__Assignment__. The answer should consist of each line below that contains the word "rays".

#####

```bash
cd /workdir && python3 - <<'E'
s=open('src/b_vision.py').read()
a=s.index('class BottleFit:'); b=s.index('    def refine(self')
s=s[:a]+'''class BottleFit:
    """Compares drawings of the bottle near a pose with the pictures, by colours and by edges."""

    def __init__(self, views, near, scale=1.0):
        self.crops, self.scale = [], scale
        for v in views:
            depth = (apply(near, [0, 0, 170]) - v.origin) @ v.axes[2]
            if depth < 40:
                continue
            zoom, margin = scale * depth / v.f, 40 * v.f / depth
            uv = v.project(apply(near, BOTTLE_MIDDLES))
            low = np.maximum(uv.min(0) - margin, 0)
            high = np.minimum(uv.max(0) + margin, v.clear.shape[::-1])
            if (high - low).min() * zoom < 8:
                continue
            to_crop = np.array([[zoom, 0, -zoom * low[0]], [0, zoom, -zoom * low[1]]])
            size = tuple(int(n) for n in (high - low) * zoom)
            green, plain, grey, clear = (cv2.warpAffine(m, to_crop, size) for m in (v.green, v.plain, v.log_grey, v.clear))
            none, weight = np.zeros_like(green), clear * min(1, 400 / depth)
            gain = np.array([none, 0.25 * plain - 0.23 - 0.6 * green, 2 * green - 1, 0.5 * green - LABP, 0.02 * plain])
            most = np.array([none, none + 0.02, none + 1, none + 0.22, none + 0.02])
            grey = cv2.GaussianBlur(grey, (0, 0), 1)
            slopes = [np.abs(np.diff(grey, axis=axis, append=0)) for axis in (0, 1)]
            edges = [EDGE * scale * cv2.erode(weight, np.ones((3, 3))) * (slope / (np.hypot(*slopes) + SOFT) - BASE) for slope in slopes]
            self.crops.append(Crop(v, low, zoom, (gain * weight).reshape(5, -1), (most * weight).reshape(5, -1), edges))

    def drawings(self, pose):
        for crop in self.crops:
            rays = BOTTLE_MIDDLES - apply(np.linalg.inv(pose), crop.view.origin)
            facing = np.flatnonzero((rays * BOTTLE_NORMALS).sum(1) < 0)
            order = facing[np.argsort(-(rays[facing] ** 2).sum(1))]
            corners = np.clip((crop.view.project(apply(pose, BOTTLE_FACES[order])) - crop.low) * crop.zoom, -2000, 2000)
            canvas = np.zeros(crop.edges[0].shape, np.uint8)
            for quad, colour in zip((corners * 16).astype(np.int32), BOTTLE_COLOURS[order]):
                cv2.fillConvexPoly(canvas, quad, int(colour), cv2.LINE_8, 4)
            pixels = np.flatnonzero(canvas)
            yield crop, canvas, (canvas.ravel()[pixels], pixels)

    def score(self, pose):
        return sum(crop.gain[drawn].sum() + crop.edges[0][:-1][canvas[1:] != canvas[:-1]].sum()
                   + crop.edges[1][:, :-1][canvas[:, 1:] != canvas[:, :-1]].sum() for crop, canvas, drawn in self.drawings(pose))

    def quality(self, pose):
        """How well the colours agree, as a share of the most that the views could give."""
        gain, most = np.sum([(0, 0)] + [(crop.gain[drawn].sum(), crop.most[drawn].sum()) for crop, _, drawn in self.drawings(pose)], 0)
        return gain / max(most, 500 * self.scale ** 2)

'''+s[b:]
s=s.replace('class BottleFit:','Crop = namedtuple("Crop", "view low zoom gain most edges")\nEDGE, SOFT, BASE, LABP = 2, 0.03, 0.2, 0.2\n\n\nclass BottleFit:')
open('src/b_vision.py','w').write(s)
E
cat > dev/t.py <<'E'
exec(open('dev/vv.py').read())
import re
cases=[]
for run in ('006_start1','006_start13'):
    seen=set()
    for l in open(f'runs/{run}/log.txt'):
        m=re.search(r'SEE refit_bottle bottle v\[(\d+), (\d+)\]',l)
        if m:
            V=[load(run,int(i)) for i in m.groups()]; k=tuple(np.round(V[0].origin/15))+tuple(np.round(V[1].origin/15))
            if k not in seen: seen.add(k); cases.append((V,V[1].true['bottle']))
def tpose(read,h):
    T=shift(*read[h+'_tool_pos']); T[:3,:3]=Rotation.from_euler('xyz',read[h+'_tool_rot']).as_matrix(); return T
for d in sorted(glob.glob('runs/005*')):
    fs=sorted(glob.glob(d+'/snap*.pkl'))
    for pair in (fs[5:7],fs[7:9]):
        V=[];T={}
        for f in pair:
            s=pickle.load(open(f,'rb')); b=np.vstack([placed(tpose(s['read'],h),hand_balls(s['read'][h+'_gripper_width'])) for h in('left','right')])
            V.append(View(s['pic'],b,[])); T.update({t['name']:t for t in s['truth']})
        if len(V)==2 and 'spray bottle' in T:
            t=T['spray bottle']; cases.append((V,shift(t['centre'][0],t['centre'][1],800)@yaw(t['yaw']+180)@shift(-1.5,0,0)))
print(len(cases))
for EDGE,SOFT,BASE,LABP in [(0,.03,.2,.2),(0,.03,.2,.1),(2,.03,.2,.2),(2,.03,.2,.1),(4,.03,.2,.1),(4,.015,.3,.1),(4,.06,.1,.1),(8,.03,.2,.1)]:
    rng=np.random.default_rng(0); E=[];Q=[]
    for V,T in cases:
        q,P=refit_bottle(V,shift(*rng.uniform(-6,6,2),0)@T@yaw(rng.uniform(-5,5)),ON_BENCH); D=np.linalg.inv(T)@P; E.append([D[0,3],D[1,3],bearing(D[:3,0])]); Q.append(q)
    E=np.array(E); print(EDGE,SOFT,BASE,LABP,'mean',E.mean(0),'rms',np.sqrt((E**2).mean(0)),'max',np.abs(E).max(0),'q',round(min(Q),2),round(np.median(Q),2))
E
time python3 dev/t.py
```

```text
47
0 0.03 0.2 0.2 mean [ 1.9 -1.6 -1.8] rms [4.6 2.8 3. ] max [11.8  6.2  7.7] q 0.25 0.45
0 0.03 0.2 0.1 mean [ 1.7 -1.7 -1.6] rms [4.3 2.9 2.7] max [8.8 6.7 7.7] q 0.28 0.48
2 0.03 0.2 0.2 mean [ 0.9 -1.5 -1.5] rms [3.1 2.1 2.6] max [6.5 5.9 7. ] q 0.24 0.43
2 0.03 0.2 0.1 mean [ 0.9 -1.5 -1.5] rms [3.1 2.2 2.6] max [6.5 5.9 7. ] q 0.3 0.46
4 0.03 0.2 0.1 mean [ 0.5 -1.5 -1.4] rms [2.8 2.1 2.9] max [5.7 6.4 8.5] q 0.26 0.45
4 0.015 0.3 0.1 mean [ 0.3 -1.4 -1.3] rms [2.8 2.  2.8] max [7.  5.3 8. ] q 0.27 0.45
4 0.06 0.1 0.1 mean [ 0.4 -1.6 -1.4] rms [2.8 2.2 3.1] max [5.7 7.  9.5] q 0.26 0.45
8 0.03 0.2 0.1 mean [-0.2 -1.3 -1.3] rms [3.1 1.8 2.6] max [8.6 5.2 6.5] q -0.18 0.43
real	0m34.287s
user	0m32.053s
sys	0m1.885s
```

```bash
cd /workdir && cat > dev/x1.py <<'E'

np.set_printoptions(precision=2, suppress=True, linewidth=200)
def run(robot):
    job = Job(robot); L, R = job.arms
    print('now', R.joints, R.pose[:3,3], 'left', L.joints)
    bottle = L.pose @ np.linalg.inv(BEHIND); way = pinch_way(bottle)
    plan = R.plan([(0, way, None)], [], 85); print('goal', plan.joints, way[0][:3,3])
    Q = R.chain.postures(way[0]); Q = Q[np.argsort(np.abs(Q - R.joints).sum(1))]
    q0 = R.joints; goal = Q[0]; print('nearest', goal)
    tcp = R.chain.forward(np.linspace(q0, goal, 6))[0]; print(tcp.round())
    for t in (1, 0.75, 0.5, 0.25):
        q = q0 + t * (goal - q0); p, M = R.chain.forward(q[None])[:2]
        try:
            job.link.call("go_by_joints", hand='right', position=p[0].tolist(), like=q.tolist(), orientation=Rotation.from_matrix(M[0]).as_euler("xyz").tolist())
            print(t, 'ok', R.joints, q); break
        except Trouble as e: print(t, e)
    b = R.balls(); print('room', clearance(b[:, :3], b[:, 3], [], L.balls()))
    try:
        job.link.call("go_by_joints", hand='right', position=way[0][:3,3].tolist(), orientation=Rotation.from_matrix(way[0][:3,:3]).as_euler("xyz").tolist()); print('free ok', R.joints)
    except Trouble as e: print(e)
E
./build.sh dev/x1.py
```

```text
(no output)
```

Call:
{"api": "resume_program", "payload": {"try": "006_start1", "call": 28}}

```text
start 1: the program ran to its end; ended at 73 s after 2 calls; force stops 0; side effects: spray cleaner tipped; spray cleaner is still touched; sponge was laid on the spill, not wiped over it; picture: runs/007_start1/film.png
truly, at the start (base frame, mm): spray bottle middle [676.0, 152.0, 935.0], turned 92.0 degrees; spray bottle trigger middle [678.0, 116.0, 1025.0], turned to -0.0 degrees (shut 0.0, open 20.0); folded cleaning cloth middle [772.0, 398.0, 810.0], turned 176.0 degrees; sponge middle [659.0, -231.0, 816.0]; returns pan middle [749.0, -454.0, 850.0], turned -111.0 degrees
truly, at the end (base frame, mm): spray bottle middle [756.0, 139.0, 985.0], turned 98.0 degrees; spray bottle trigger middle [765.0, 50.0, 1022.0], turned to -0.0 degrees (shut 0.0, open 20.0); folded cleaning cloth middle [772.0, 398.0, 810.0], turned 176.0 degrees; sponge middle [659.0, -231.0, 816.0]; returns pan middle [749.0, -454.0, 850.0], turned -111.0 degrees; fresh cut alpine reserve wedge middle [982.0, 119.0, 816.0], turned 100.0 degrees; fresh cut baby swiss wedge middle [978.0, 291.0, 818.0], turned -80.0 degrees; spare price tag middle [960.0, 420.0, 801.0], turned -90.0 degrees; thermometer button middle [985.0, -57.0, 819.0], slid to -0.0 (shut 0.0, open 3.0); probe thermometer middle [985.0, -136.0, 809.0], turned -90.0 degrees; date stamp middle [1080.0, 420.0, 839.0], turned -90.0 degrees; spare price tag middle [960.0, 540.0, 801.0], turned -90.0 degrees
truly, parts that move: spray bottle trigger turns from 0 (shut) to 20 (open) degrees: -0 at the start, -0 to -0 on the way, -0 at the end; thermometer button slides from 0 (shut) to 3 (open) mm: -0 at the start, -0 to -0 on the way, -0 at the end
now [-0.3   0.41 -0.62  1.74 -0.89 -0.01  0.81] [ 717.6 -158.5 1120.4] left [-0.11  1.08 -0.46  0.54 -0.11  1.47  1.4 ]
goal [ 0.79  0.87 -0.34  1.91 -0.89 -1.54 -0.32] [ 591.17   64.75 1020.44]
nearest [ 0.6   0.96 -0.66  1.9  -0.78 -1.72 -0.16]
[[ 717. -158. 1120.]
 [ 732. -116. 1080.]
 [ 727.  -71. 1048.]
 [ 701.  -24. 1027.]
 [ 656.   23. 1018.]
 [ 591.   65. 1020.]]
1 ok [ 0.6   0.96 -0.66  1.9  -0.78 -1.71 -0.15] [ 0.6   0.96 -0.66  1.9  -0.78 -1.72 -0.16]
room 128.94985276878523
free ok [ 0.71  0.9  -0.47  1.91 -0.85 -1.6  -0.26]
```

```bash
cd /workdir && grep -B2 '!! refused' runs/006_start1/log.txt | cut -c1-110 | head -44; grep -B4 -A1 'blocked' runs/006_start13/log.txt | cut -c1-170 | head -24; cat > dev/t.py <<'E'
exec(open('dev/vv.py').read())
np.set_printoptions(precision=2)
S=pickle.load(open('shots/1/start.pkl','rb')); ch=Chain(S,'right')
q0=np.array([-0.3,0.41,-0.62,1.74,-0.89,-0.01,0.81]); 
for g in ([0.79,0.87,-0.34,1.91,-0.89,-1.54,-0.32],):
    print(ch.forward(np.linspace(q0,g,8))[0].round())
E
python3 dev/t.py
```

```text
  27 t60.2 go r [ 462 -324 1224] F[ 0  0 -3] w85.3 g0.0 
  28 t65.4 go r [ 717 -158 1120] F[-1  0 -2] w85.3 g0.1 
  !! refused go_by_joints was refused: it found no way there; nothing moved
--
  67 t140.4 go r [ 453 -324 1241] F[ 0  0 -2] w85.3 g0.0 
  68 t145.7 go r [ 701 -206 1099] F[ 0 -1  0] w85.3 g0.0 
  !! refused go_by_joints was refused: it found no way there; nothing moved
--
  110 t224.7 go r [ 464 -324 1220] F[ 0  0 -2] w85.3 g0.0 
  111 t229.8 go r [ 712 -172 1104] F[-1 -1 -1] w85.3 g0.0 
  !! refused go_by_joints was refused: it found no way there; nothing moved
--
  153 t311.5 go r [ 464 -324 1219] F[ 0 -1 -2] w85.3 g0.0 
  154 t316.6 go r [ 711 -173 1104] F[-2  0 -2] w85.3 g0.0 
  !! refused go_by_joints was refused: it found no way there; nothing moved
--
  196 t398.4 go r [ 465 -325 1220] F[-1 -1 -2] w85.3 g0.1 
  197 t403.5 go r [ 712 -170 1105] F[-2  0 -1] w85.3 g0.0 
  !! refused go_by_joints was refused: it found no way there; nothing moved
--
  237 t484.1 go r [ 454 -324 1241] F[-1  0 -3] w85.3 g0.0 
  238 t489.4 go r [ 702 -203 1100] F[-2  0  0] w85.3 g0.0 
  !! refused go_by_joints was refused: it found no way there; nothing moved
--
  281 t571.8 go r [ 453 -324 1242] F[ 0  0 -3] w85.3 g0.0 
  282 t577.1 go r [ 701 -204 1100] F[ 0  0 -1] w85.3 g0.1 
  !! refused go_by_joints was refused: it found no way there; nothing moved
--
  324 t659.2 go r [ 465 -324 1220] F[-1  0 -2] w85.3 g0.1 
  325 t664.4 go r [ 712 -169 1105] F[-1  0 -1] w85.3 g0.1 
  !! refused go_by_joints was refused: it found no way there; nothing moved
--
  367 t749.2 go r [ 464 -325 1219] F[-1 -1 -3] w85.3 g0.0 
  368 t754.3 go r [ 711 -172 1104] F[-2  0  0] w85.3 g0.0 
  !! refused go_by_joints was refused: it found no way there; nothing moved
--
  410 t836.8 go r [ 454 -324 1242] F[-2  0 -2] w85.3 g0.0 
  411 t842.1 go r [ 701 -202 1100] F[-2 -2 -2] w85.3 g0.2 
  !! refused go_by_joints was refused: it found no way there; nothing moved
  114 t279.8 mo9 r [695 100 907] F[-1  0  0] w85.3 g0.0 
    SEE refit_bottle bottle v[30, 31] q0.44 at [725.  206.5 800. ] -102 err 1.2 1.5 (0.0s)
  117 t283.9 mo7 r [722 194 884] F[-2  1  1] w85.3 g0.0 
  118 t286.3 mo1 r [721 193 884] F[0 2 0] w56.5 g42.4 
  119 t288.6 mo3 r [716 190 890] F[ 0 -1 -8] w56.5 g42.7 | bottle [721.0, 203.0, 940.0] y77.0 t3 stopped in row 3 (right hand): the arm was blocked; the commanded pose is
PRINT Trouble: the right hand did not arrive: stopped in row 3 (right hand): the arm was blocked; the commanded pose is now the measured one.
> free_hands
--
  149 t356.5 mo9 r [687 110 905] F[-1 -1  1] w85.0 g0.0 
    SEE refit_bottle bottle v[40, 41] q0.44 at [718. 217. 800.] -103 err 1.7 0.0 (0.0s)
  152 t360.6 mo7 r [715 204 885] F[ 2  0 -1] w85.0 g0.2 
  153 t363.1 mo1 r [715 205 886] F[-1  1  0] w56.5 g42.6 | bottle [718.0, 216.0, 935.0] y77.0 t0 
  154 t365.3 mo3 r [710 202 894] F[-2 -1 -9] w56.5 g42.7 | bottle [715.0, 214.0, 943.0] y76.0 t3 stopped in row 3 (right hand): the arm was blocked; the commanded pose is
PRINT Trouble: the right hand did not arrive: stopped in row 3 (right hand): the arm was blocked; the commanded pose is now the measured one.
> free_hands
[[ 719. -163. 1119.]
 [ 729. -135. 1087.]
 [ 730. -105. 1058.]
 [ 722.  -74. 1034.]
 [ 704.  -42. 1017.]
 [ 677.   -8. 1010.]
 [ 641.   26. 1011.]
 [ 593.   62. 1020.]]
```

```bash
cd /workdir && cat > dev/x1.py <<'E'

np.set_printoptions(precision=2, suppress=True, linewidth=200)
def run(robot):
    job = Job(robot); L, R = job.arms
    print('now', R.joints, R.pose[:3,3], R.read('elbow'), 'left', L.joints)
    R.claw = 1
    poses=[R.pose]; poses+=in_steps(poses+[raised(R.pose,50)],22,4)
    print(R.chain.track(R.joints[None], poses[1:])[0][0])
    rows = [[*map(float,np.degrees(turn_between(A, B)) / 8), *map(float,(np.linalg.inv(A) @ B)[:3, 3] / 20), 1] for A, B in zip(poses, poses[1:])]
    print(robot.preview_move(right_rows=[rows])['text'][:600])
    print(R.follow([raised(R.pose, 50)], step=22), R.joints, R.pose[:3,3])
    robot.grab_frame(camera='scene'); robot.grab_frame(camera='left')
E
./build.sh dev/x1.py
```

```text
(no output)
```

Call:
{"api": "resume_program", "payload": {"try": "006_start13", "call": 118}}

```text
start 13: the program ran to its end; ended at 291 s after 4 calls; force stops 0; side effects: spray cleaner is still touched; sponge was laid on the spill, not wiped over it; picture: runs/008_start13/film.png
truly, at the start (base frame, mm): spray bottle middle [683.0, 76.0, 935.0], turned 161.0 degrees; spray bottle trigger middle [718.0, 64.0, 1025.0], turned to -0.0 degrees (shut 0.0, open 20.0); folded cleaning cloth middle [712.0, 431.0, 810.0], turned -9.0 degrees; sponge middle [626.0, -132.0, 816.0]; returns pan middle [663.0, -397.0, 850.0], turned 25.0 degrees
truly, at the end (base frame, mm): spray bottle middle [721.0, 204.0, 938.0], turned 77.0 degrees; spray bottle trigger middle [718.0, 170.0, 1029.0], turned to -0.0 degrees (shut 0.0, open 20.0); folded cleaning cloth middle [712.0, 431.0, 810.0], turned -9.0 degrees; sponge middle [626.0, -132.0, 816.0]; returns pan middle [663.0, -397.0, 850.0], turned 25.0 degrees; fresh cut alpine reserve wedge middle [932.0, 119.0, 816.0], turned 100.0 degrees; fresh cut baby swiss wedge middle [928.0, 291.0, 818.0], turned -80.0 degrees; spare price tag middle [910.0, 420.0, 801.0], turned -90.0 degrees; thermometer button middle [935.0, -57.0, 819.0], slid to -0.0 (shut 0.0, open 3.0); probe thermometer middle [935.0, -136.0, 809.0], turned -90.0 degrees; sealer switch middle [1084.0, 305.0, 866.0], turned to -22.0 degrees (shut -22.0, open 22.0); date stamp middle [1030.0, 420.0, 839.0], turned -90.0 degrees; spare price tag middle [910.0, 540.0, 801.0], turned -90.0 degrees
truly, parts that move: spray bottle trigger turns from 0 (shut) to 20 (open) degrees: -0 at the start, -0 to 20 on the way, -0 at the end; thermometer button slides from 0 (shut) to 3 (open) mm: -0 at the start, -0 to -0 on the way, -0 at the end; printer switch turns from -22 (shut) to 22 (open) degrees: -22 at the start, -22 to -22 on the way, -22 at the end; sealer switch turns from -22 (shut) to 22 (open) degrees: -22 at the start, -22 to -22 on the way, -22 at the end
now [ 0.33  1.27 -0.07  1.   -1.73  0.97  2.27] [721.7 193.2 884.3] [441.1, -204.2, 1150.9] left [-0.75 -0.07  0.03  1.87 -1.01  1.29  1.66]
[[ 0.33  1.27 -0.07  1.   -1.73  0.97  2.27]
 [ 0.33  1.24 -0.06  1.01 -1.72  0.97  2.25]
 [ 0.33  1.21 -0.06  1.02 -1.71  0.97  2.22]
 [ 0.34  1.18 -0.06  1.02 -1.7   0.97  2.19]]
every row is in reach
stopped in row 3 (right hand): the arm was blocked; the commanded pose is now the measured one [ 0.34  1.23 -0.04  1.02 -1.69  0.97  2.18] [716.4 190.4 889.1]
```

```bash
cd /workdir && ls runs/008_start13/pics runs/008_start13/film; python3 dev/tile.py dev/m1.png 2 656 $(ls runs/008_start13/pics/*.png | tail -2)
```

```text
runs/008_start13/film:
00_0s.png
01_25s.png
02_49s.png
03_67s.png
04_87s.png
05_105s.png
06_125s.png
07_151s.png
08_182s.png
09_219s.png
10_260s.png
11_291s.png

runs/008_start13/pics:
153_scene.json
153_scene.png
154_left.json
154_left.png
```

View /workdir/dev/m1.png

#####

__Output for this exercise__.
            rays = BOTTLE_MIDDLES - apply(np.linalg.inv(pose), crop.view.origin)
            facing = np.flatnonzero((rays * BOTTLE_NORMALS).sum(1) < 0)
            order = facing[np.argsort(-(rays[facing] ** 2).sum(1))]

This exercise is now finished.